À cet égard, nos participants sont unanimes. L’université doit d’abord former des langagiers qui devront savoir traduire et surtout réviser judicieusement. Elle doit impérativement continuer d’enseigner les bases du transfert linguistique, ainsi que la recherche documentaire et terminologique. L’avènement des technologies ne doit pas changer cela, tout comme les progrès techniques n’ont pas changé l’enseignement de la médecine, qui commence par l’étude du corps humain. Le savoir-faire technologique doit venir après. En revanche, la révision devrait être enseignée de manière plus systématique.

Les mots « jugement », « esprit critique », « doute systématique » sont souvent revenus dans les échanges. Joachim Lépine, en particulier, insiste : « l’université doit revenir à sa mission première et enseigner la pensée critique ». Les futurs langagiers devront être en mesure de déceler rapidement les erreurs, avoir le recul indispensable pour traduire un message et non des mots, et surtout la compétence et l’assurance nécessaires pour corriger la machine et justifier leur intervention.
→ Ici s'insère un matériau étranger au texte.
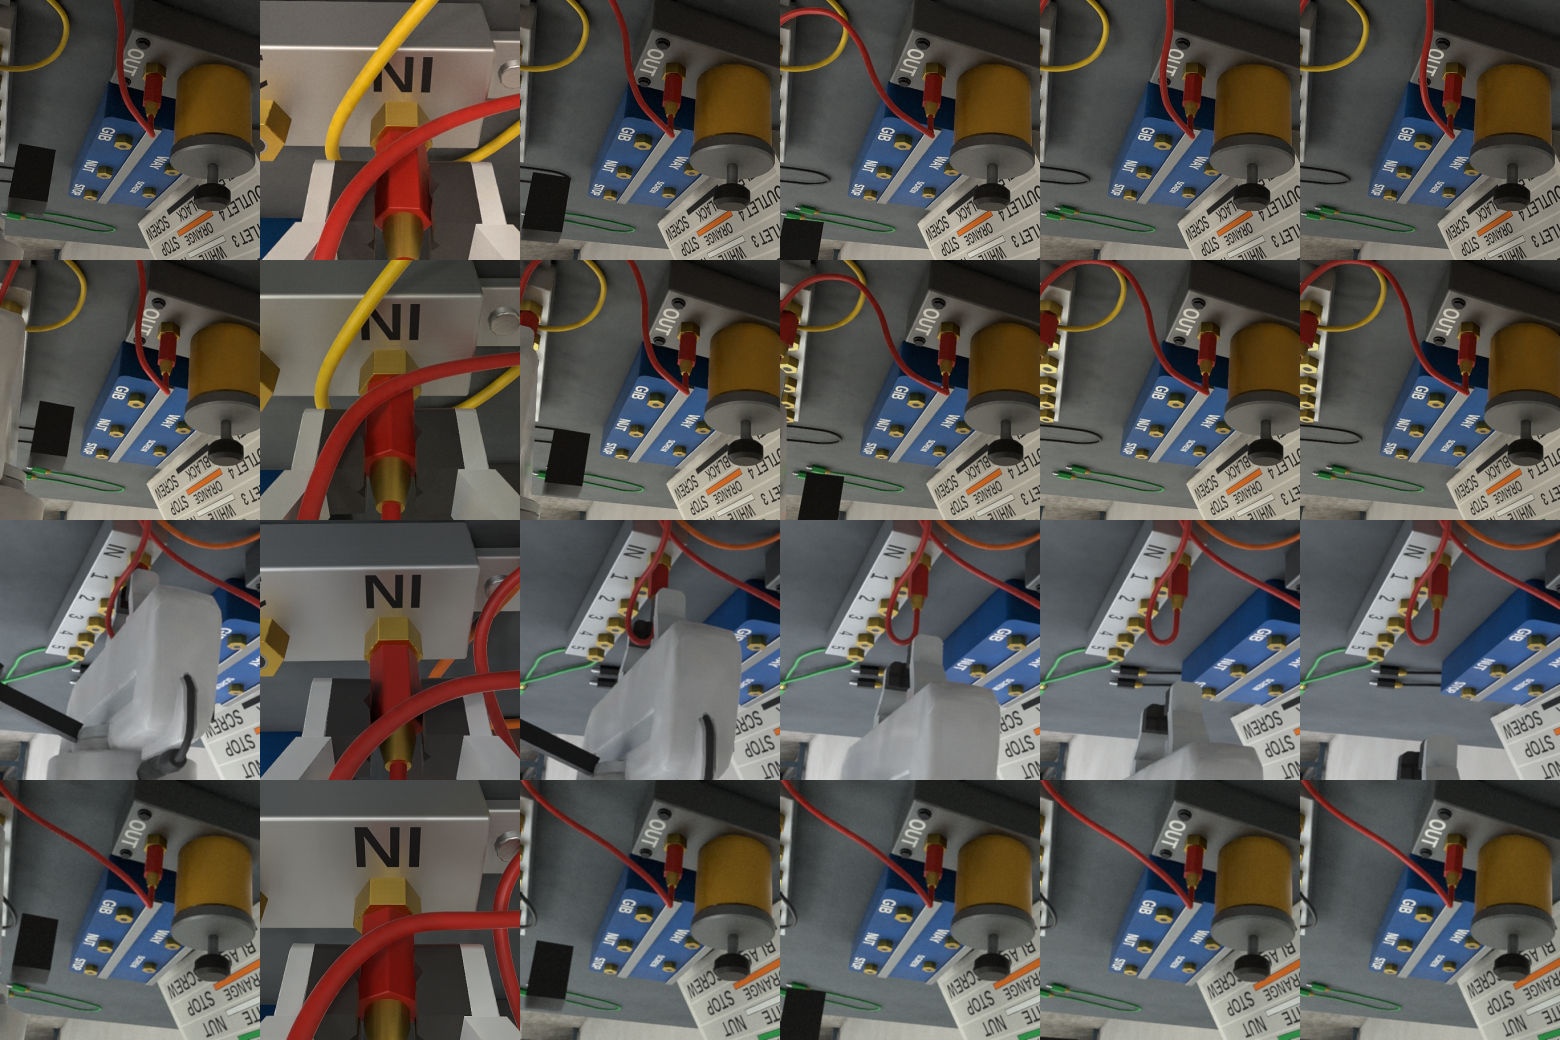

Benoit Gariépy le résume ainsi : « la traduction automatique est un outil puissant pour des traducteurs expérimentés, capables de faire le tri et d’oser changer le texte ». 

Riches de ces compétences, les langagiers professionnels seront mieux à même de montrer et démontrer la valeur ajoutée qu’ils apportent aux communications d’une entreprise. Seul un professionnel comprend les enjeux, les besoins et la culture de son client. Seul un professionnel assure la cohérence et l’uniformité terminologique dans l’ensemble des documents. Seul un professionnel sait détecter l’erreur du texte source qui aurait pu causer d’énormes dommages. Seul un professionnel peut accompagner son client dans ses communications multilingues, le conseiller et faire équipe avec lui, à titre d’expert dans une relation de confiance.

Cela, une machine qui calcule la probabilité qu’un mot vienne à la suite d’un autre n’est pas encore à la veille de le faire.